India’s entertainment industry is set to double to $30.6 billion by 2017. The television sector is the best performing, growing by 12.5 percent year-on-year.

Indian Bollywood actress Maryam Zakaria preforms in Mumbai on March 8, 2013

March 13, 2013

India’s entertainment industry is set to double to $30.6 billion by 2017. The television sector is the best performing, growing by 12.5 percent year-on-year.

Indian Bollywood actress Maryam Zakaria preforms in Mumbai on March 8, 2013

India's media and entertainment sector is set to double in size in the next five years to reach 1,661 billion rupees ($30.6 billion) by 2017, a study said Tuesday.

Despite a slowdown in the Indian economy, the industry is being driven by growth in regional media, upcoming elections, a strong film industry and digitization, according to the report by global consultancy group KPMG.

The sector grew by 12.6 percent to 821 billion rupees in 2012 from 2011 and is expected to see a growth rate of 11.8 percent this year, it said.

Television remains the dominant segment, despite the huge popularity and turnover of the Bollywood film industry.

The television sector grew by 12.5 percent year-on-year in 2012 to 370.1 billion rupees, print – the second-largest sector – was up 7.3 percent at 224.1 billion rupees and films were up 21.0 percent to 112.4 billion rupees.

"In 2012, the economic slowdown hit the industry hard – especially advertising revenue," said the report.
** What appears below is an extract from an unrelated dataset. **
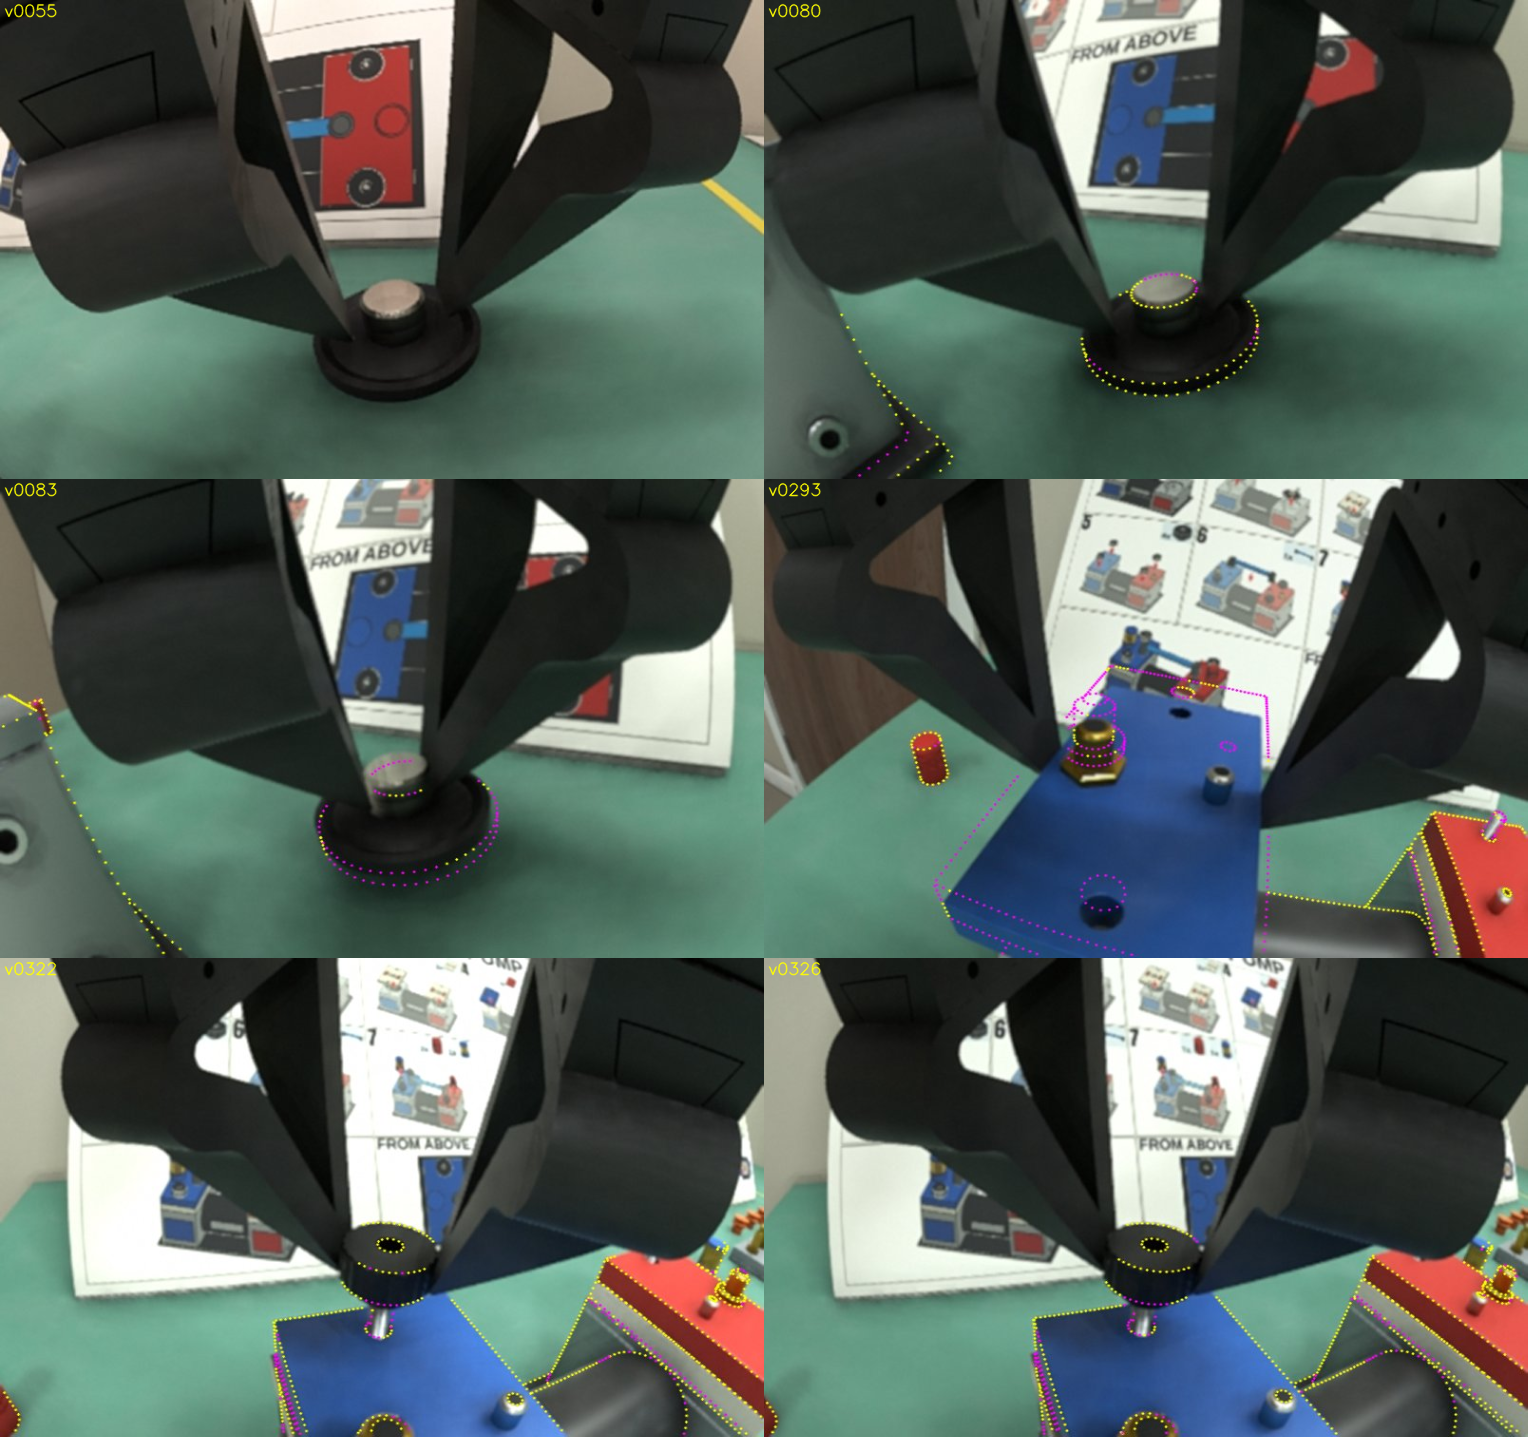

"However, many seeds of positive change were sown this year," it said, pointing to the beginning of the industry's digital transformation, including the roll-out of cable digitization.

The report was released in conjunction with the Federation of Indian Chambers of Commerce and Industry (FICCI) at an annual conference on media and entertainment in Mumbai.

Opening the event, FICCI's media and entertainment committee chairman Uday Shankar said efforts to curb free speech in India were among the biggest challenges that threatened to derail the industry's growth.

"We are not far from a point where someone's sneeze or a cough on a television show will be a source of offence and outrage for many," Shankar said.

"What makes it worse is that increasingly the democratic institutions have more patience for those who promote intolerance."